Hundreds of billions of dollars were wiped off Gulf markets on Sunday after they were hit with their biggest one-day fall sell-off in 15 years. More than $180bn was wiped off from the region's biggest bourse, Saudi Arabia's Tadawul, while trading in the Kuwait Premier Market index was suspended for the second time in six days after hitting a daily decline limit of 10 per cent in company share values.
The rapid downward decline in local markets followed a slump across global markets on Friday due to fears of the impact of the coronavirus on the global economy. Globally more than $7 trillion was wiped out last week across markets. The dip in Gulf markets accelerated because oil prices plunged 10 per cent on Friday after an alliance between Opec and a group of non-Opec members including Russia, failed to agree on a deal to deepen production cuts in response to falling demand.
"GCC markets lost $211.5 billion, of which Saudi Arabia alone lost $184.5bn in value," M.R. Raghu, managing director of Marmore Mena Intelligence, a division of Kuwait Financial House, Markaz, said. Although historical data is limited, GCC markets have not witnessed a one-day fall this big since 2005, he added.

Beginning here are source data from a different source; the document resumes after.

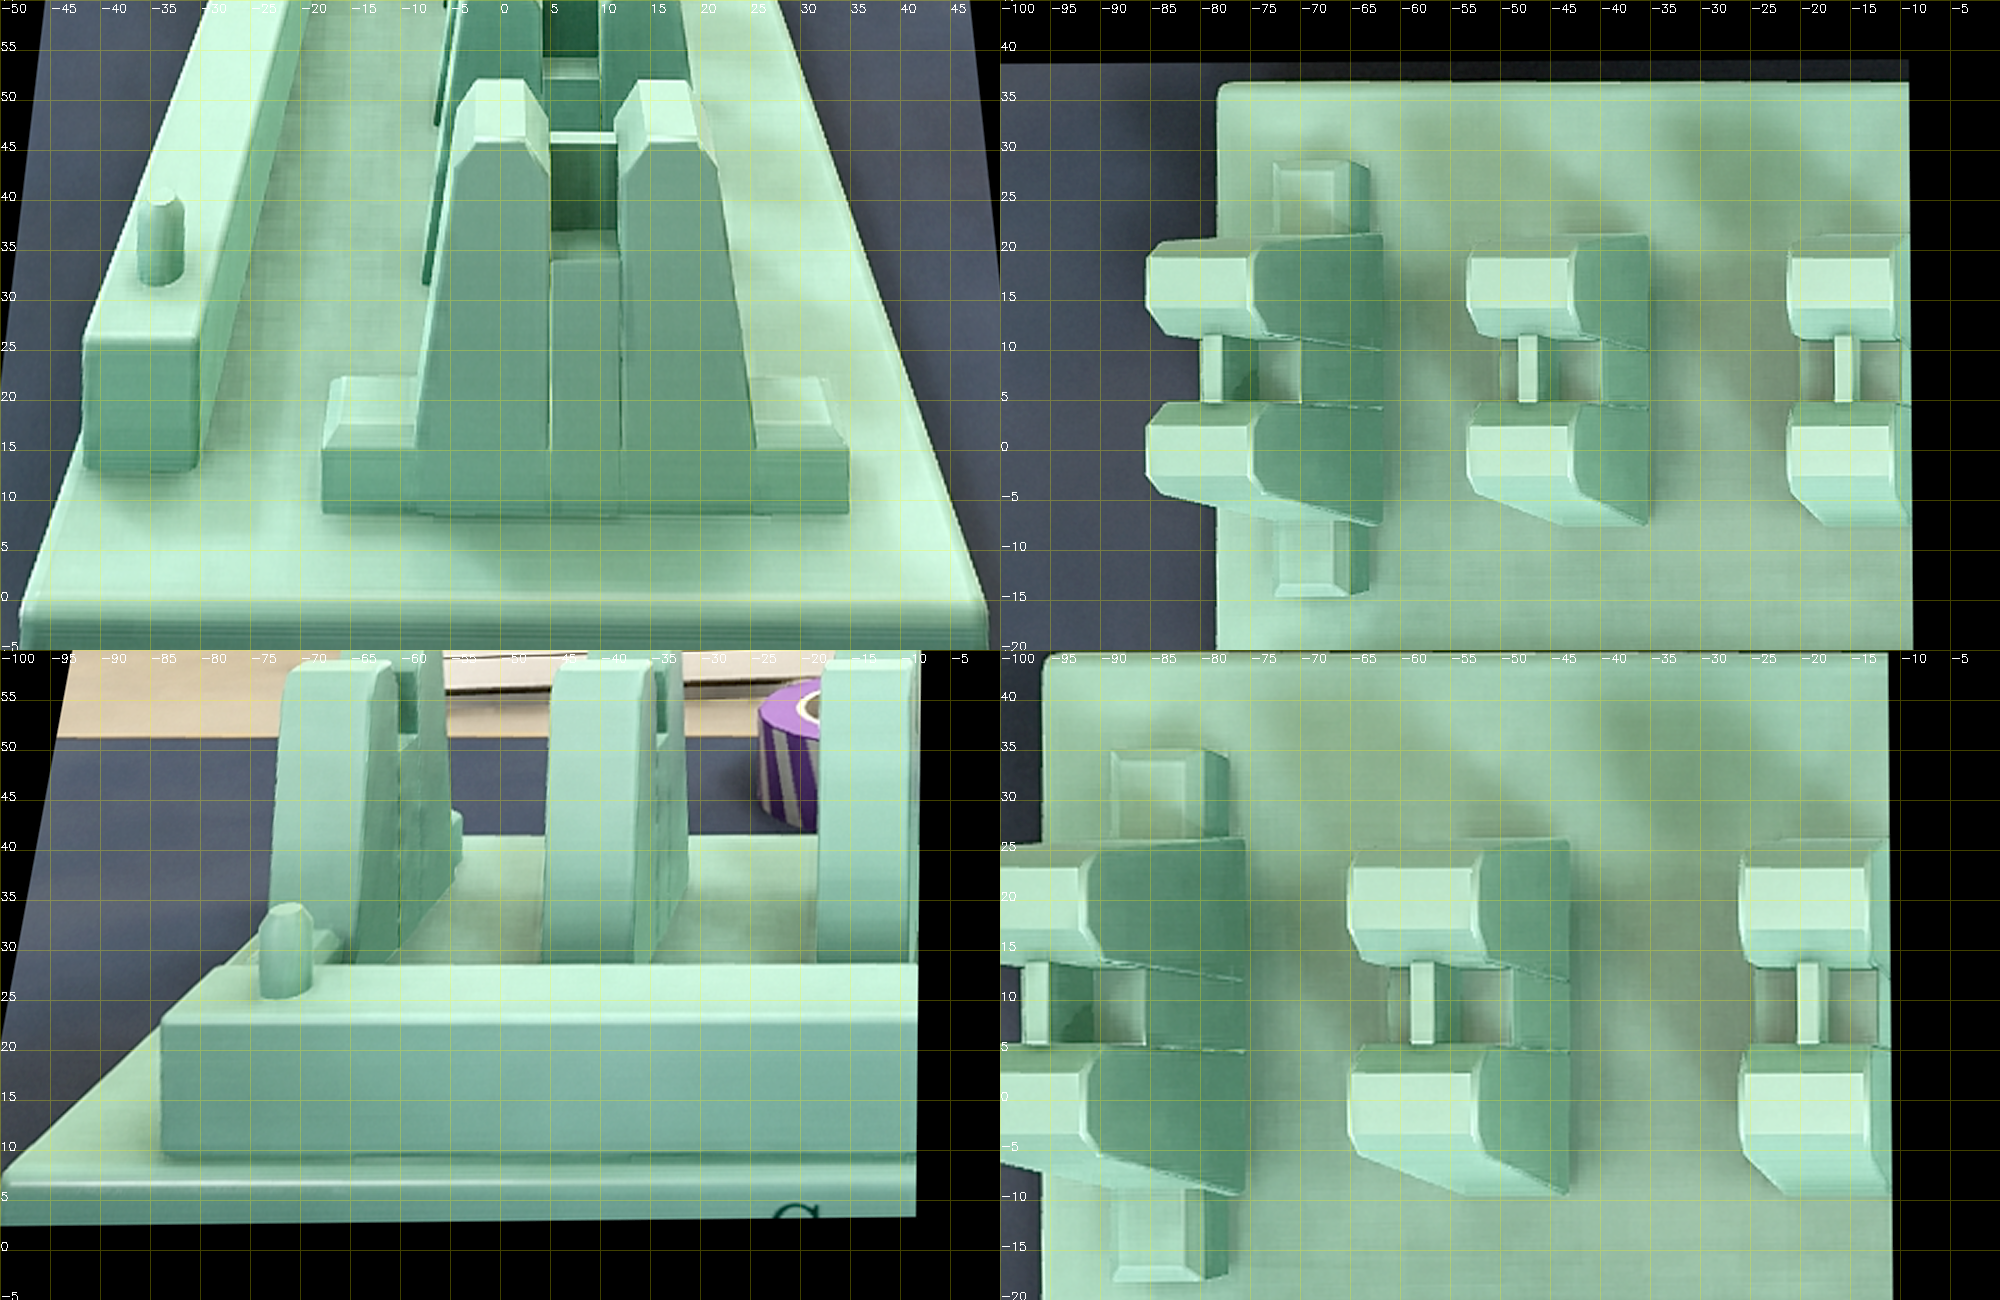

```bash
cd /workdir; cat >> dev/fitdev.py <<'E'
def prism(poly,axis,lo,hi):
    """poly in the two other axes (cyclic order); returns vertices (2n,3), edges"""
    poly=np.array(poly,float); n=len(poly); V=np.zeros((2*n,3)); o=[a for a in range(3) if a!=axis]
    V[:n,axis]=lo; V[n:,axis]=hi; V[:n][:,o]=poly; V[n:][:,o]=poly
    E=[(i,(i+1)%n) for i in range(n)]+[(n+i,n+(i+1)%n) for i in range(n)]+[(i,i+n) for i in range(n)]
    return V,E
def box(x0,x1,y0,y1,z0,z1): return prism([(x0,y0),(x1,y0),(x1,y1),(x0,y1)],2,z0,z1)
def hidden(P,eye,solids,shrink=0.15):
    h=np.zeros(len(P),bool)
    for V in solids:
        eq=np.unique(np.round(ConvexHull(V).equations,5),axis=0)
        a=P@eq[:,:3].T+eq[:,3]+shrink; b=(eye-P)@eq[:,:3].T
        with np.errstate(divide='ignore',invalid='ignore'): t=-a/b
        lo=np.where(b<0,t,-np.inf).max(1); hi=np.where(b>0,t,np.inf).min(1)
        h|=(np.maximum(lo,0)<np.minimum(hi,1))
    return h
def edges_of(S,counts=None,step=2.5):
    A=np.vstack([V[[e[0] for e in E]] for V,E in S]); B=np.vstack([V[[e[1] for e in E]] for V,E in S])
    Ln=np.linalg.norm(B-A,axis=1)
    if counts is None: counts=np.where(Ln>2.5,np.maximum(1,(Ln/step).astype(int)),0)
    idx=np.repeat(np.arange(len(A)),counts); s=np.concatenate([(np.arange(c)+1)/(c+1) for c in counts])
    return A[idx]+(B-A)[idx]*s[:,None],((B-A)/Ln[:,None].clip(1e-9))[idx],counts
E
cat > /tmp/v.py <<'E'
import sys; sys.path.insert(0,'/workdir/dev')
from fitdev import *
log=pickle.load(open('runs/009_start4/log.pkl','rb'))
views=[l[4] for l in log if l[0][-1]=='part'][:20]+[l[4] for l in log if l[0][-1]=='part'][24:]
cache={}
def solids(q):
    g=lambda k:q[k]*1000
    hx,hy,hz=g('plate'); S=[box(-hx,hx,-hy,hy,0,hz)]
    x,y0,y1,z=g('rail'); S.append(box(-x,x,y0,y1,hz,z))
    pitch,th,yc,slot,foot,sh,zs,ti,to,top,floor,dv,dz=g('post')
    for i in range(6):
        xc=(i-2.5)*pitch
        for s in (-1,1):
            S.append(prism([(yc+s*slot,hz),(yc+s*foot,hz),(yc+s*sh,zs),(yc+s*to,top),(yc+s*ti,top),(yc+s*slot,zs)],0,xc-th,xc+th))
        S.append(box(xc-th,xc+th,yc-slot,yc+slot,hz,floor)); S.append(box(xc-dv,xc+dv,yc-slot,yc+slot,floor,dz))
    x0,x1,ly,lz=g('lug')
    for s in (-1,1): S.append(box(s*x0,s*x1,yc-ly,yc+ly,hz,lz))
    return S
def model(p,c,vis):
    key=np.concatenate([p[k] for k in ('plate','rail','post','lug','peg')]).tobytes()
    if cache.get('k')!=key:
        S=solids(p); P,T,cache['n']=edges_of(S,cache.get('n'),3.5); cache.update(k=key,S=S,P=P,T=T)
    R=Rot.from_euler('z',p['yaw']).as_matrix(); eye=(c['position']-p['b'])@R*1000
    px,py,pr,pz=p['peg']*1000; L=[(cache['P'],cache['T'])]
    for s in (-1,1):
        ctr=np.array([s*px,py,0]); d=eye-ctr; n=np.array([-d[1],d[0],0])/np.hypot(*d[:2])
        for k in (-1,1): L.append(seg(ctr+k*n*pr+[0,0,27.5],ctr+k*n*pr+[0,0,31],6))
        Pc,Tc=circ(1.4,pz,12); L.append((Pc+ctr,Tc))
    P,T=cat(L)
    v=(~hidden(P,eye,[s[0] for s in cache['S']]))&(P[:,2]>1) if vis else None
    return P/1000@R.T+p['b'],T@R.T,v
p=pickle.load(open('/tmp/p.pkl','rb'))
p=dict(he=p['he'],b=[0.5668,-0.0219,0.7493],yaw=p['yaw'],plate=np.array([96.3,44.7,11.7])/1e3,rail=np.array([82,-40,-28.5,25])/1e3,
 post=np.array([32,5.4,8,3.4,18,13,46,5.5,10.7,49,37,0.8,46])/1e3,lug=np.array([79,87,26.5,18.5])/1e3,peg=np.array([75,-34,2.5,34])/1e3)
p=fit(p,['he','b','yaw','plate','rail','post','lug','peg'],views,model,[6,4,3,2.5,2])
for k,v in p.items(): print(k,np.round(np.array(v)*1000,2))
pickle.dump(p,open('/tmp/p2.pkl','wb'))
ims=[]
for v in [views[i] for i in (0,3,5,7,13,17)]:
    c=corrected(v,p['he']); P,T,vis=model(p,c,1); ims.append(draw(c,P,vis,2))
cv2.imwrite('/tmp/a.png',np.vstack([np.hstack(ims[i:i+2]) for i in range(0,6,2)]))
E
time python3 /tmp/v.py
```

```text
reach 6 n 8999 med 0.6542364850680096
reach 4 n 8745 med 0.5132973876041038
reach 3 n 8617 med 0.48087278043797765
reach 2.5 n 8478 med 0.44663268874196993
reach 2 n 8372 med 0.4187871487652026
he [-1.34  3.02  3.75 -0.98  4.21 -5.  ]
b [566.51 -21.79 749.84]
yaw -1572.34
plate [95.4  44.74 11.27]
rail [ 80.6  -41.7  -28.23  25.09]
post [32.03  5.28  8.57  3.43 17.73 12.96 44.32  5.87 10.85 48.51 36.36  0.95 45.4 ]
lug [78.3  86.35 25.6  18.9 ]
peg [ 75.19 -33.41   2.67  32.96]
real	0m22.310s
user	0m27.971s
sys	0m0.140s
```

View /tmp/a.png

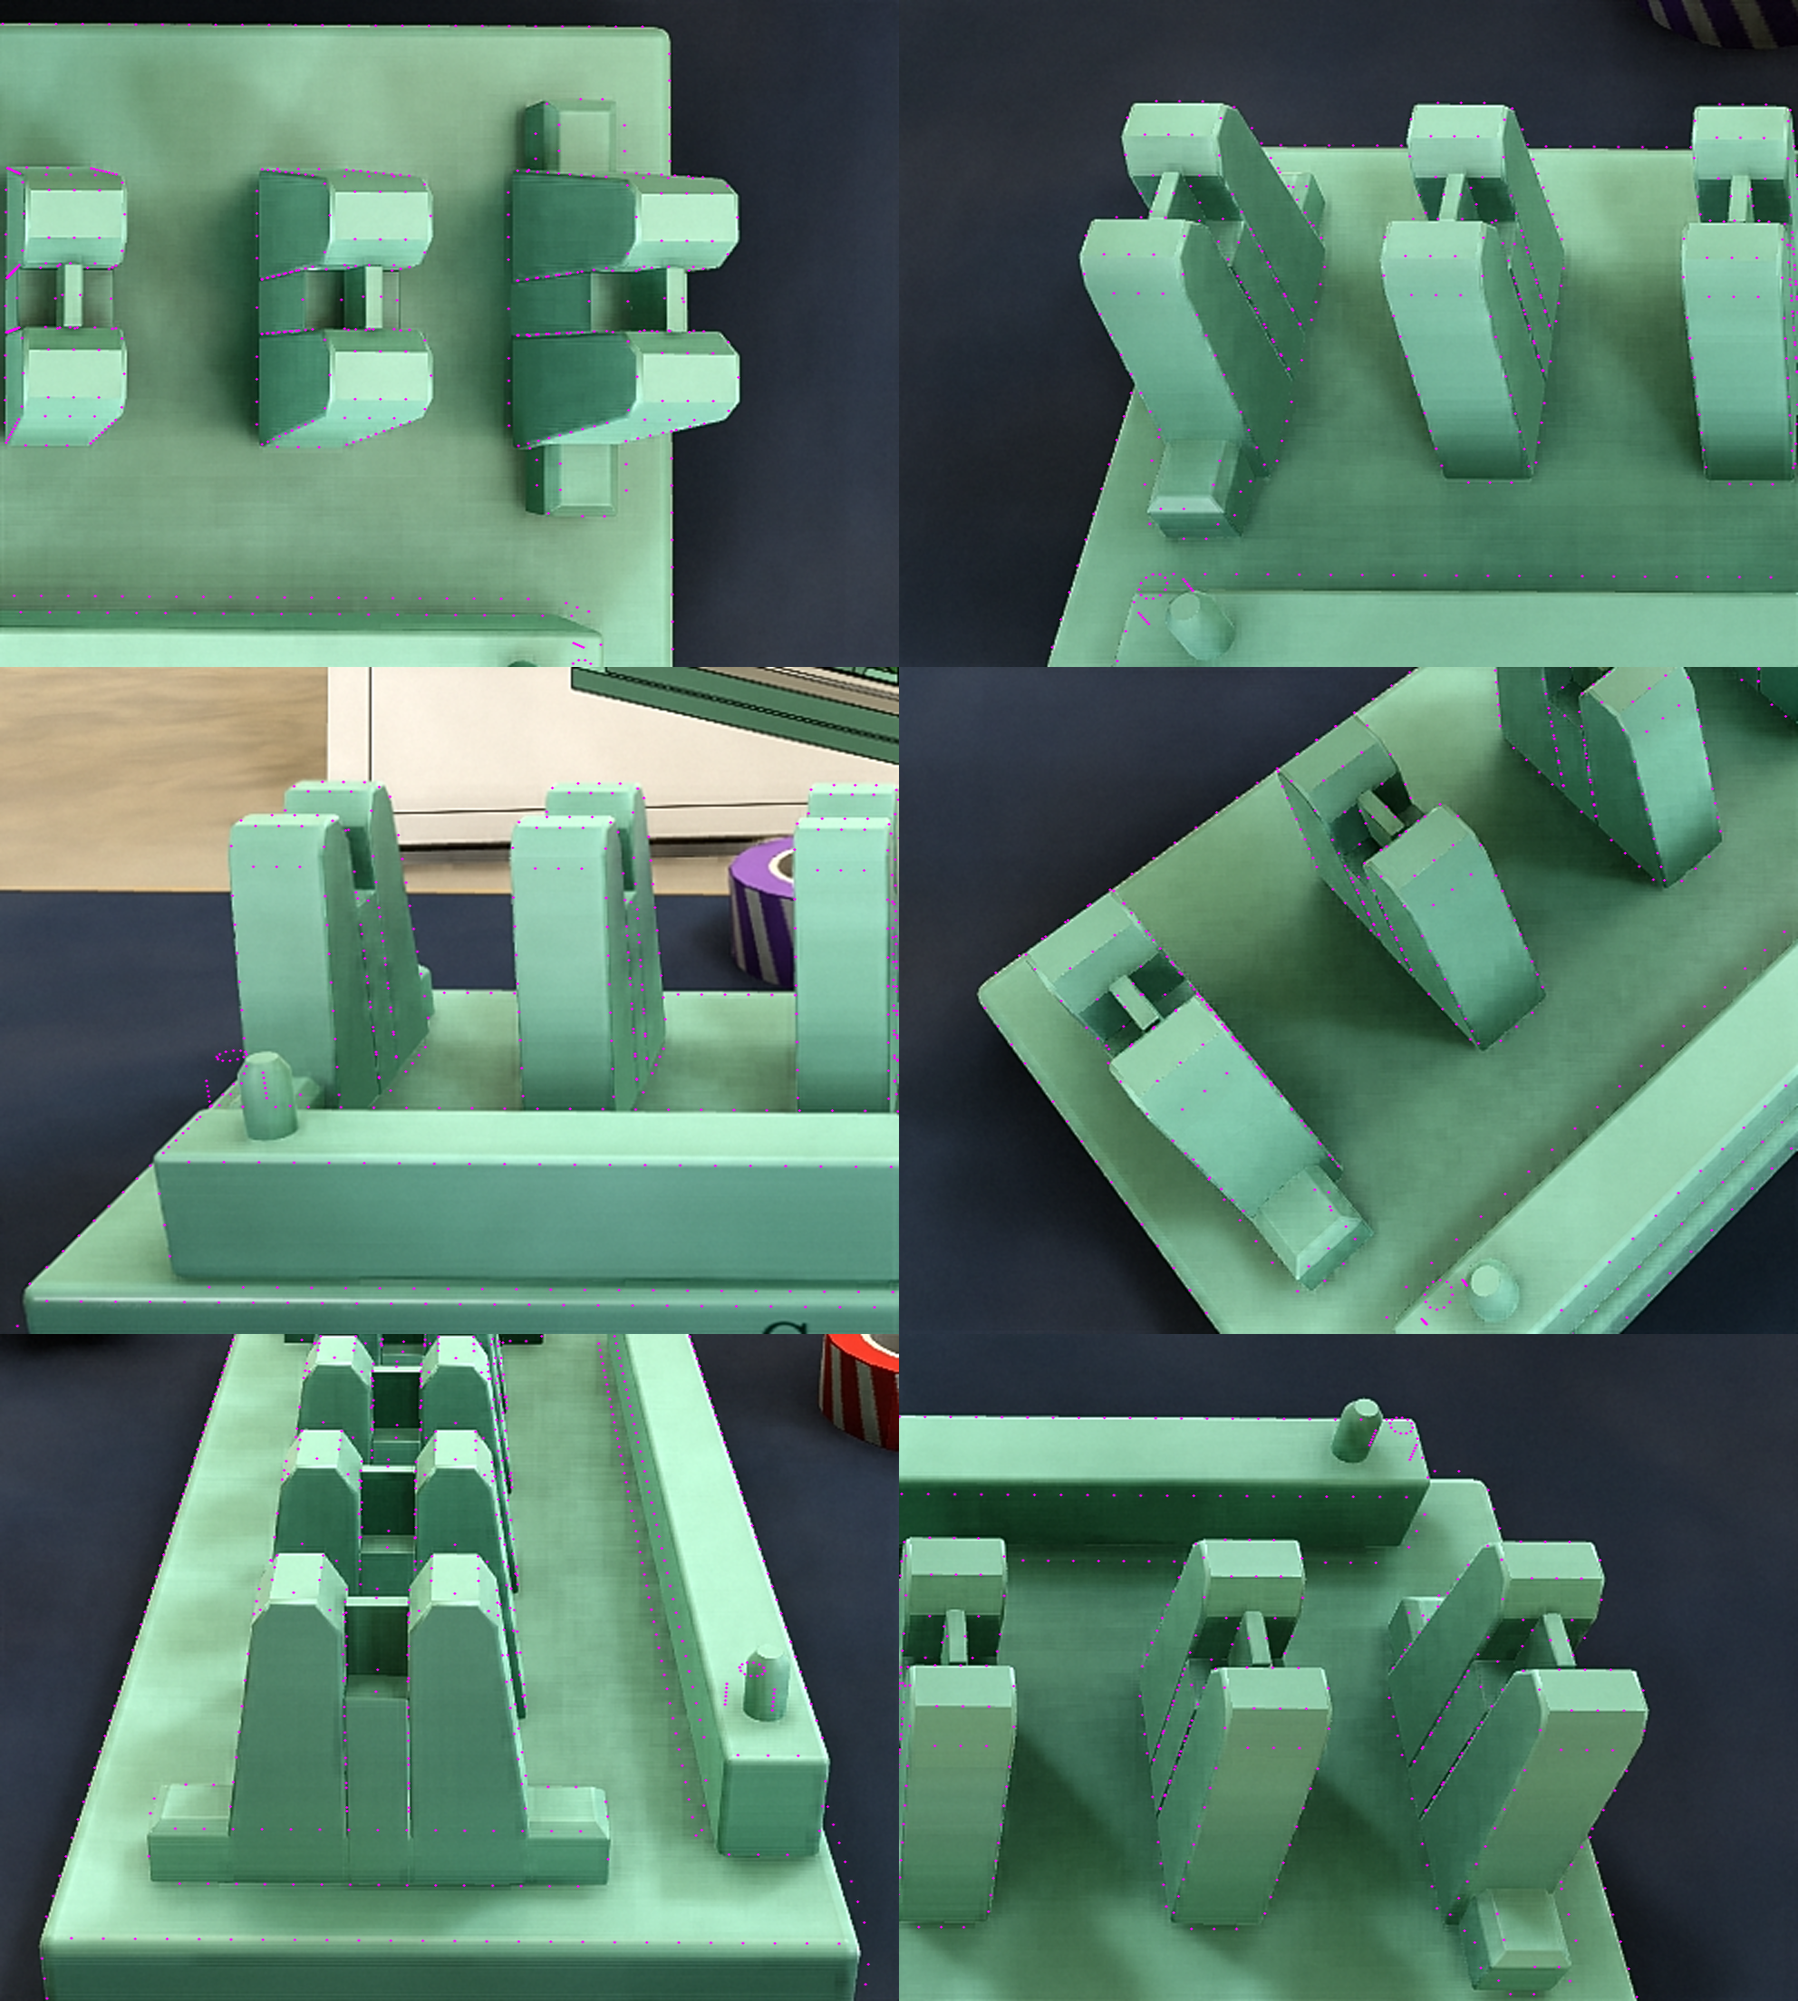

The Dubai Financial Market closed 7.9 per cent lower. Market heavyweight Emaar Properties fell 9.7 per cent and Dubai's biggest lender, Emirates NBD, saw its shares fall by 9.6 per cent.
The Abu Dhabi Securities market index also dropped 5.4 per cent, with Abu Dhabi Islamic Bank falling 10 per cent, Abu Dhabi Commercial Bank dropping 9 per cent and Abu Dhabi National Energy Company, also known as Taqa, declining 9.9 per cent.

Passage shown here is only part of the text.